Guarding the Gulf from cyber threats

Guarding the Gulf from cyber threats

As cyber threats becomes an epicentre of GCC business risk, James Gerber, CFO of SimSpace, details the preventative measures large organisations should be taking to ensure bottom-line growth in 2024.

In early 2023, the GCC Executive Committee for Cybersecurity held its first meeting, marking a political and technical acknowledgement of the security challenges its countries face. The GCC region now experiences some of the highest costs per cyber incident worldwide, averaging $6.93m, as opposed to the global average of $4.24m, according to the National Data Centre under the UAE’s Supreme Council for National Security.

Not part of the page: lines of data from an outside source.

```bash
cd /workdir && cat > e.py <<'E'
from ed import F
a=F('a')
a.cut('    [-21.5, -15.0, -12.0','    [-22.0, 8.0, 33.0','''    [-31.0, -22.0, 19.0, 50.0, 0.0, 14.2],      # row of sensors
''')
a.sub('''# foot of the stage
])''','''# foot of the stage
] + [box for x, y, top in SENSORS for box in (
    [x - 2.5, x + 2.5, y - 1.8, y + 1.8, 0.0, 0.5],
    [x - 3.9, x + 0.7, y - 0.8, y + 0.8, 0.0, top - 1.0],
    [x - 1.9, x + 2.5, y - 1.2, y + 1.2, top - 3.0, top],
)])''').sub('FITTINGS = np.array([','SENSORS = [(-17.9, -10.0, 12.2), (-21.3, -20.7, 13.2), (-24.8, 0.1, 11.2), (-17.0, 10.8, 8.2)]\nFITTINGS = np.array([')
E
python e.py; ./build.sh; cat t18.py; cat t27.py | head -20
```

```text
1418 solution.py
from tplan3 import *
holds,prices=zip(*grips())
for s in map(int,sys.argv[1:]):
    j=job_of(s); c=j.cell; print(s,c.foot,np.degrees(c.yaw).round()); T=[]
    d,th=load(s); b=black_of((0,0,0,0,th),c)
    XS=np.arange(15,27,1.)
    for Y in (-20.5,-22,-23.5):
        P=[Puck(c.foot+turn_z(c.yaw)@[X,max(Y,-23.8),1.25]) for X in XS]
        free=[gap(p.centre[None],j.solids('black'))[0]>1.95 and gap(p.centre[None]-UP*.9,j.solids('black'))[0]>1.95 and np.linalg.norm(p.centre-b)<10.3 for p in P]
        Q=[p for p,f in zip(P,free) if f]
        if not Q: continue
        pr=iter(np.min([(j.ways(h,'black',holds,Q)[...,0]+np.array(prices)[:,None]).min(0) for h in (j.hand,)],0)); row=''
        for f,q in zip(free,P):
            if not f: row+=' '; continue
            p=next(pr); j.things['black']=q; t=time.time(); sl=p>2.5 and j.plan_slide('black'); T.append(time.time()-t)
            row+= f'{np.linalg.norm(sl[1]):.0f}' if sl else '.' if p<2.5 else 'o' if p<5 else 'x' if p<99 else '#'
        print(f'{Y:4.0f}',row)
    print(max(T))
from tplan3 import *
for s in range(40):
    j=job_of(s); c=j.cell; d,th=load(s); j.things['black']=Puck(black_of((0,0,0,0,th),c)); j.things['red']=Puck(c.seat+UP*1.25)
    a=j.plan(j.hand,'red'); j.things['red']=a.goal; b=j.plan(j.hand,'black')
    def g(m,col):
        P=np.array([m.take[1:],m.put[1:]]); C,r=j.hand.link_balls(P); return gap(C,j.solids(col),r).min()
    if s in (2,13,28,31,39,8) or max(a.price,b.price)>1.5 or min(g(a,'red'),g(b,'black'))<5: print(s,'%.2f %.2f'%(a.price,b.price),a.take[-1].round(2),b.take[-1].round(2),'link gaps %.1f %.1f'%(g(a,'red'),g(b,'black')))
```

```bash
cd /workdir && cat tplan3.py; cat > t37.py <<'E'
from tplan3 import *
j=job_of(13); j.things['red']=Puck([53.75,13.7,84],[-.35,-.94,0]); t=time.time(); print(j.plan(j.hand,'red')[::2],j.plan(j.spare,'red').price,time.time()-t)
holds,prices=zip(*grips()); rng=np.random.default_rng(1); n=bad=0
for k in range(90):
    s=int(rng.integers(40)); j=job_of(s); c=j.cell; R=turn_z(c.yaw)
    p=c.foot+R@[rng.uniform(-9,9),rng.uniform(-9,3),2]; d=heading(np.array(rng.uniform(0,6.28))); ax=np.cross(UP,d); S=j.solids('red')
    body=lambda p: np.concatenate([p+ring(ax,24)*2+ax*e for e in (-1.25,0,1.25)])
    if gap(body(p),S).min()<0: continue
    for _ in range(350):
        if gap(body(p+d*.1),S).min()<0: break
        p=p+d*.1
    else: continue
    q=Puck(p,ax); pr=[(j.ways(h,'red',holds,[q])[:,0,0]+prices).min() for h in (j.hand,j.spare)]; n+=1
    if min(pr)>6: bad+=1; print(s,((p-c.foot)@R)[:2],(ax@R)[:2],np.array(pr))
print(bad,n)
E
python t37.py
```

This financial opportunity has emboldened cyber criminals to redouble their efforts to extort, undermine and damage large organisations in the GCC, with Saudi Arabia and the UAE ranking as the most targeted states in the region, according to a Group-IB report. Macroeconomic, geopolitical and strategic considerations all play a part in shaping global cybersecurity. However, as the threat level elevates for large and listed organisations, the undeclared cyber war enters a critical stage, with companies bracing for their worst day in cyber.

The World Economic Forum’s annual report states that 91% of global leaders believe a far-reaching, catastrophic cyber-event was at least somewhat likely in the next two years. If companies fail to anticipate and prepare for emerging threats before they occur, the reputational and financial fallout could be severely damaging to their stakeholders, share price and customers.

Financial fallout

A major incident of this type was recently faced by Clorox, the US manufacturing company, which suffered an estimated $356 million in damages and had $3 billion wiped off of its market valuation following a cyber-attack in August 2023.

The event occurred after Clorox spent $500 million on IT upgrades, earning a spot on the 2023 Forbes Most Cyber Secure Companies list. The incident and resulting financial loss underline the fact that although organisations may be spending large sums of money on their defensive capabilities, they must prioritise where they are investing it to achieve maximum ROI.

Much like Clorox in the US, the GCC region also contains a large number of nationally significant companies on which their economies and sovereign wealth depend. The market size of the Middle East oil and gas sector is set to reach $1.4 trillion by 2030, and without stress-testing the security framework of nationally significant industries, CISOs and CIOs will be playing Russian roulette with their critical infrastructure.

Defending the region

Few companies, at the moment, have their cyber teams practising severe attack incident response in high-fidelity copies of their production environments. Practising such attacks without damaging their operations allows continual uptime while simulating three years’ worth of attacks in just 24 hours. Enterprises need military-grade cybersecurity protections that are just as rigorously tested and validated as the armed forces test its vehicles and weapons. In 2024, a proactive security mindset will be imperative for companies to get ahead of the most pressing threats of the next 12 months and reassure stakeholders of their commitment to cybersecurity.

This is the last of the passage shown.